The question occurred to me as I read this genuinely bizarre story about Putin's latest move to control the Russian media: a twisted uno-por-uno scheme where radio stations will be forced to run one "positive" news item for each "negative" item they put on the air. And how do you know if an item is "positive"?
“When we talk of death, violence or poverty, for example, this is not positive,” said one editor at the station who did not want to be identified for fear of retribution. “If the stock market is up, that is positive. The weather can also be positive.”There you have it, enforced good cheer!
When it comes to taming the media, Putin is way ahead of Chavez. He already controls all the TV networks, which ignore the opposition and never criticize him. With the new "50% rule" he guts news radio, leaving only the newspapers to scrutinize him. Worse, critical journos get whacked at an alarming rate in Russia these days.
By just about any standard, today's Russia is more authoritarian than Venezuela. Putin's oil kitty is bigger than Chávez's, and he controls it just as discretionally and secretively. Small-scale protests are brutally crushed by the police in Russia and their leaders jailed, while in Venezuela the authorities grumble but they still let us march. Russian opposition groups are shut out of the electoral process in ways that would make Jorge Rodríguez blush.
Most striking is Putin's willingness to shed his citizens' blood for partisan advantage: probably over 100,000 Chechens died during his PR exercise cum brutal war against separatists in their province, including the near total destruction of Grozny. There's no parallel in Venezuela's contemporary history. I mean, however much you may loathe him, you can't accuse Chávez of firebombing Maracaibo.
So it's an open-and-shut case: Putin is far more authoritarian than Chávez's, right?
Well sure, but that's not the question we started with. We were talking about which of the two is more dangerous to his nation's freedom. And here, the situation is more complex.
The first thing I notice is that you never hear people described as "Putinists." There's no Russian equivalent "bolivarianismo," no parallel to "socialism of the 21st century." Putin has no time for outsized ideological fantasies, his sense of the ridiculous precludes him from vowing to save humanity. No one in the Kremlin wants to export the Russian model. Putin's ideology, if you can call it that, is modest: a kind of national security state aimed at providing stability as a basis for prosperity.
As a result, Putin hasn't developed a real cult of personality. Polls show he's very popular, but you don't see his photo on billboards all over Russia. His aphorisms are not rammed down the throats of schoolkids and factory workers. He has rebuffed calls to amend the constitution to stay in power after next year, which he easily could do.

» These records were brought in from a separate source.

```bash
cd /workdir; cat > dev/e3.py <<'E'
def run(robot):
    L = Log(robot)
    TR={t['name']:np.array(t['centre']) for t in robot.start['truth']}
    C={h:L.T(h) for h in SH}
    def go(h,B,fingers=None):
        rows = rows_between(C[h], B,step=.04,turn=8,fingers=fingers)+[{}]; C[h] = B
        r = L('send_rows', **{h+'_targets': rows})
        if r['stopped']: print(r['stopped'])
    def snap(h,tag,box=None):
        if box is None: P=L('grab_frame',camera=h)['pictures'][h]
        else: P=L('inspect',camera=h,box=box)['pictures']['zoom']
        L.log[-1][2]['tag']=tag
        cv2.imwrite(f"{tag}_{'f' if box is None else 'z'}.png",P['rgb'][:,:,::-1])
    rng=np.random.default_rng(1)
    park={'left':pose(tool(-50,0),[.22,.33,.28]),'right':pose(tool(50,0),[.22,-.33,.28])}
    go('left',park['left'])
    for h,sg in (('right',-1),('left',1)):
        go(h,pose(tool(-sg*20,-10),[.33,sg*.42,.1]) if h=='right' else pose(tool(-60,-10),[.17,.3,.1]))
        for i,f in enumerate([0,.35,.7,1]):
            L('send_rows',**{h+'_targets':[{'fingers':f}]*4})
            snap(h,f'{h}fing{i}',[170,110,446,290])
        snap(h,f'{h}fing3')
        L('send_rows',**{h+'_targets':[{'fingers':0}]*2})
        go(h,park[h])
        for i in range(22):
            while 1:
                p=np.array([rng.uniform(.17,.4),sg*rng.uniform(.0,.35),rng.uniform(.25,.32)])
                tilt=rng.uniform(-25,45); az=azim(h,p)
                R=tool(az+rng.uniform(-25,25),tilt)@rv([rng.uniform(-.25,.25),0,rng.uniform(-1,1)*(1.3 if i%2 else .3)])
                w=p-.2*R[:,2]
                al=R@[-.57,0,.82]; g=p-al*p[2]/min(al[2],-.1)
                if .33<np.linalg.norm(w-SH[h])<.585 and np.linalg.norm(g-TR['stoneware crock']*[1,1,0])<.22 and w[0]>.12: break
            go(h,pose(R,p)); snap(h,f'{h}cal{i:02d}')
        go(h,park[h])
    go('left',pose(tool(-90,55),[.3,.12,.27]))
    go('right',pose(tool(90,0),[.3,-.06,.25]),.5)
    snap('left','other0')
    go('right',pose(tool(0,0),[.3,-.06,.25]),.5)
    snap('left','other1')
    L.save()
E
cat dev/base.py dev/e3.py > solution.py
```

What I'm getting at is that where Chávez's authoritarianism is ideological, Putin's is functional: he'll use as much power as he needs to meet his political goals, no more. His is the mafia don's authoritarianism: it's never personal with Putin, it's business. Chávez dreams of utopia in his lifetime; Putin never dreams at all.
Why does this matter? Because his instrumental view of power places a kind of "cap" on the danger Putin represents for the future. He takes an expansive view of raison d'état, for sure, but not an unlimited one. He has limited goals and he doesn't want more power than he needs to achieve them.
Chávez's goals, by contrast, are basically unlimited. Venezuela is just the start: he wants to redeem humankind. He wants as much power as it takes to achieve this. But since the aim itself is unlimited, there's no evident cap to the amount of power he'll accumulate to achieve it.
It's Chávez's messianic streak that ultimately makes him so dangerous. The history of self-appointed messiahs gone horribly wrong is too long, too well documented. Over the last two-hundred years, every single calamity of world-historical proportions has come at the hands of people so suffused with good intentions they could see no nobler goal than to accumulate as much power as possible so they can impose them on the world. As Adam Gopnik put it, "the road to hell is paved with good intentions because the people doing the paving think they've found a shortcut straight to heaven."
Combined with his rampant statism, Chávez's messiah complex makes his movement tend towards totalitarianism. Because nothing in his conception of power, nothing in his understanding of his role in history could make him curb his quest to amass still more power. And that makes all the difference. Putin's regime, by contrast, doesn't tend towards anything: it is what it is.
As we approach the era of indefinite re-election, the gap between Chávez's regime as it is and the regime as its habits of thought and conception of power will tend to make it becomes ever more alarming. If anything, the real puzzle in Venezuela these days is Chávez's excess of tolerance - the way his actions still lag behind the autocratic logic of his discourse.
So yes, Putin has been worse, far worse. Nonetheless, Chávez is more dangerous.